Marriage season is fast approaching and there are tons of things I could say and talk about to help people suffering from cold feet. But as i kept typing, i kept thinking about what I wanted my upcoming marriage to be like.
People have tried to talk me out of getting married next month, they’ve tried to make sure i’m ready for the big day and for the rest of my life with one person. It started making me think, “is anyone ever ready for anything?”
I think this best things in life, you won’t be ready for. To be ready is to stay in the norm and I am not a fan of that. To be free and willing is to trust God.
Am i ready to be married?
the answer is no.
Will i be ready to have children one day?
Will i be able to watch them walk down the aisle to the person of their dreams?
But those things I listed above can serve as the most rewarding. Let me go further into this before you start thinking, “why is she getting married if she isn’t ready?’
Marriage, in this bible belt that I live in, is normal. I am not normal. I did not have my wedding planned out from the time i was 7. I did however have my career planned. I would line up my Barbies with a dry erase board and as them how they were feeling. (no joke, ask my cousin.) So this wedding planning is uneasy territory for me. I’ve had to rearrange my plans in my head to plan a wedding that i have no clue how to. The norm for me would be to travel in solitude or focus on my psychologist career. Now i have to share that passion with someone and that’s scary. We could be more financially ready, more mentally ready, but what is even better is that i am ready for someone to come along for the ride. I am ready to spend my life with someone who hasn’t left my side since the day he walked in it 5 years ago.

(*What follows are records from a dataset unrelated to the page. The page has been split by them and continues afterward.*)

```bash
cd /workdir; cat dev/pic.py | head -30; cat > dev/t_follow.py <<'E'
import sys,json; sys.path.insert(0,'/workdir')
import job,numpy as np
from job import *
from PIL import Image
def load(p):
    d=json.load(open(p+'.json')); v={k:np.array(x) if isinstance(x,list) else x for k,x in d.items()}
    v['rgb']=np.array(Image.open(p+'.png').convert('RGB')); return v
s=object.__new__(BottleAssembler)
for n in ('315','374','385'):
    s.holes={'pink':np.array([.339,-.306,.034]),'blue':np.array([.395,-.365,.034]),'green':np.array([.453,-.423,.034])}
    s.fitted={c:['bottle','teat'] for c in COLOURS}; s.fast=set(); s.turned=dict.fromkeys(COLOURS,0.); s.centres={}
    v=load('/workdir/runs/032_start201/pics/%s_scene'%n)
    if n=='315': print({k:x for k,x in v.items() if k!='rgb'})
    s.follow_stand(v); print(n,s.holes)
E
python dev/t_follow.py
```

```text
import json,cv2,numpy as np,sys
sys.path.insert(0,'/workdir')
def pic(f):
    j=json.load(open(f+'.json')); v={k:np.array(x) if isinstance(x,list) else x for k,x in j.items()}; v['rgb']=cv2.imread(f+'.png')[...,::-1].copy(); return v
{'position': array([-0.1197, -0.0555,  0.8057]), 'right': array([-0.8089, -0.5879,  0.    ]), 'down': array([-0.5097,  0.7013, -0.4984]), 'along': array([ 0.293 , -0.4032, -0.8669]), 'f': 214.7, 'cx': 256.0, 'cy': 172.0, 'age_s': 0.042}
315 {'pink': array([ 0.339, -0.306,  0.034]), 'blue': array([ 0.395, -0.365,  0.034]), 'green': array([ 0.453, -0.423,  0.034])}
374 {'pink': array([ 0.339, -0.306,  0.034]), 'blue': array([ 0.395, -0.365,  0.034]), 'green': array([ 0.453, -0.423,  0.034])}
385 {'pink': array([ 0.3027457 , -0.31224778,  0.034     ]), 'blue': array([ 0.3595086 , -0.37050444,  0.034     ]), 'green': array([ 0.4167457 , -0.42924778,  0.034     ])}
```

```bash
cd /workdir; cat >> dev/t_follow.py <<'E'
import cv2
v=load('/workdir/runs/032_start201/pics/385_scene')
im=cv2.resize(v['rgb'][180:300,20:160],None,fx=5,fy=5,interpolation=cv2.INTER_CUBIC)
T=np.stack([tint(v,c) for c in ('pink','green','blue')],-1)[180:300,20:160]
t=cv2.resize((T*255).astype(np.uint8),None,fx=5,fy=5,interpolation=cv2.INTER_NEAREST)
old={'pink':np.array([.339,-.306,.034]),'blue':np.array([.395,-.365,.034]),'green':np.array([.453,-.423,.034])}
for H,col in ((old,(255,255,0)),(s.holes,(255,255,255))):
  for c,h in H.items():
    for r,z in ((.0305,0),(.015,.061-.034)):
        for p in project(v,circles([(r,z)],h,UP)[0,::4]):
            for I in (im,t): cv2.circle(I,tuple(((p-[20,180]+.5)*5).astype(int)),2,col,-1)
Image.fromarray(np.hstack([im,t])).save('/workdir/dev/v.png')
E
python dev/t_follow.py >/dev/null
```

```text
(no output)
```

Michael and I have taken some time a part in the past and even then, he would have done anything for me. I get the age old question that, “well it didn’t work the first time…” the thing about that is i wasn’t ready to be a wife. I wanted more from him then i was willing to give in return. How did this change? Why am i different now? Read Proverbs 31. I read that and it was like God spoke and said, “you have prayed and prayed that Michael be the man you need as husband but you are NOT the wife he needs.” So i changed. I started praying that God would make me into the wife that Michael or whomever i marry needs and deserves. My life changed drastically. I saw God work in ways that i haven’t seen him do so before. I will pray that prayer every day and as long as i am praying that, i will never have to worry if Michael will be the husband i need, because God has that covered.
My uncle (who is marrying us, cool right?) told Michael and myself that if we have anything we need to get out in the open, now is the time to do it before we say the “i dos”. People have told me their marriage horror stories and how it failed and what not to do. I hope that in thirty years, i won’t give someone that advice and I will tell he or she that marriage is the greatest gift on the planet. I want to compare it to my salvation.
I know salvation is a lot different from marriage. Marriage can not get you into heaven unlike salvation, but bare with me as I talk about this. I got saved at a young age at a body building competition at Christ Fellowship (i know, not a normal salvation story) but i got saved nonetheless. There are days when i fail Jesus miserably. But, the great thing about that is i will never be unsaved. I know that i will never lose my salvation and no matter how upset i make Jesus because i am born again in him. In my marriage, I will fail Michael and he will fail me because we are human. But as much as we will fail each other, we will never have to go back to the day where we are single sinners again. I will never have to go back to the day where I don’t know Jesus and (Lord willing) I will never have to go back to the day before i’m married. I have a partner in my eternal life and a partner here on earth.
The best advice i could give someone is consider your marriage like you do your salvation. Strive to please the other person, learn from your mistakes and ask forgiveness for your faults. God forgives me everyday when I am so underserving and I hope I have a marriage that offers forgiveness and purity and hope that no matter what happens, we will never have to go back before that day we said our vows. God doesn’t ditch me when i treat him horrible and i want to reflect that kind of love to my husband when he doesn’t live up to par and i pray he does the same for me. God protects his children, just as you should protect your marriage and spouse. Always, always, protect what you love.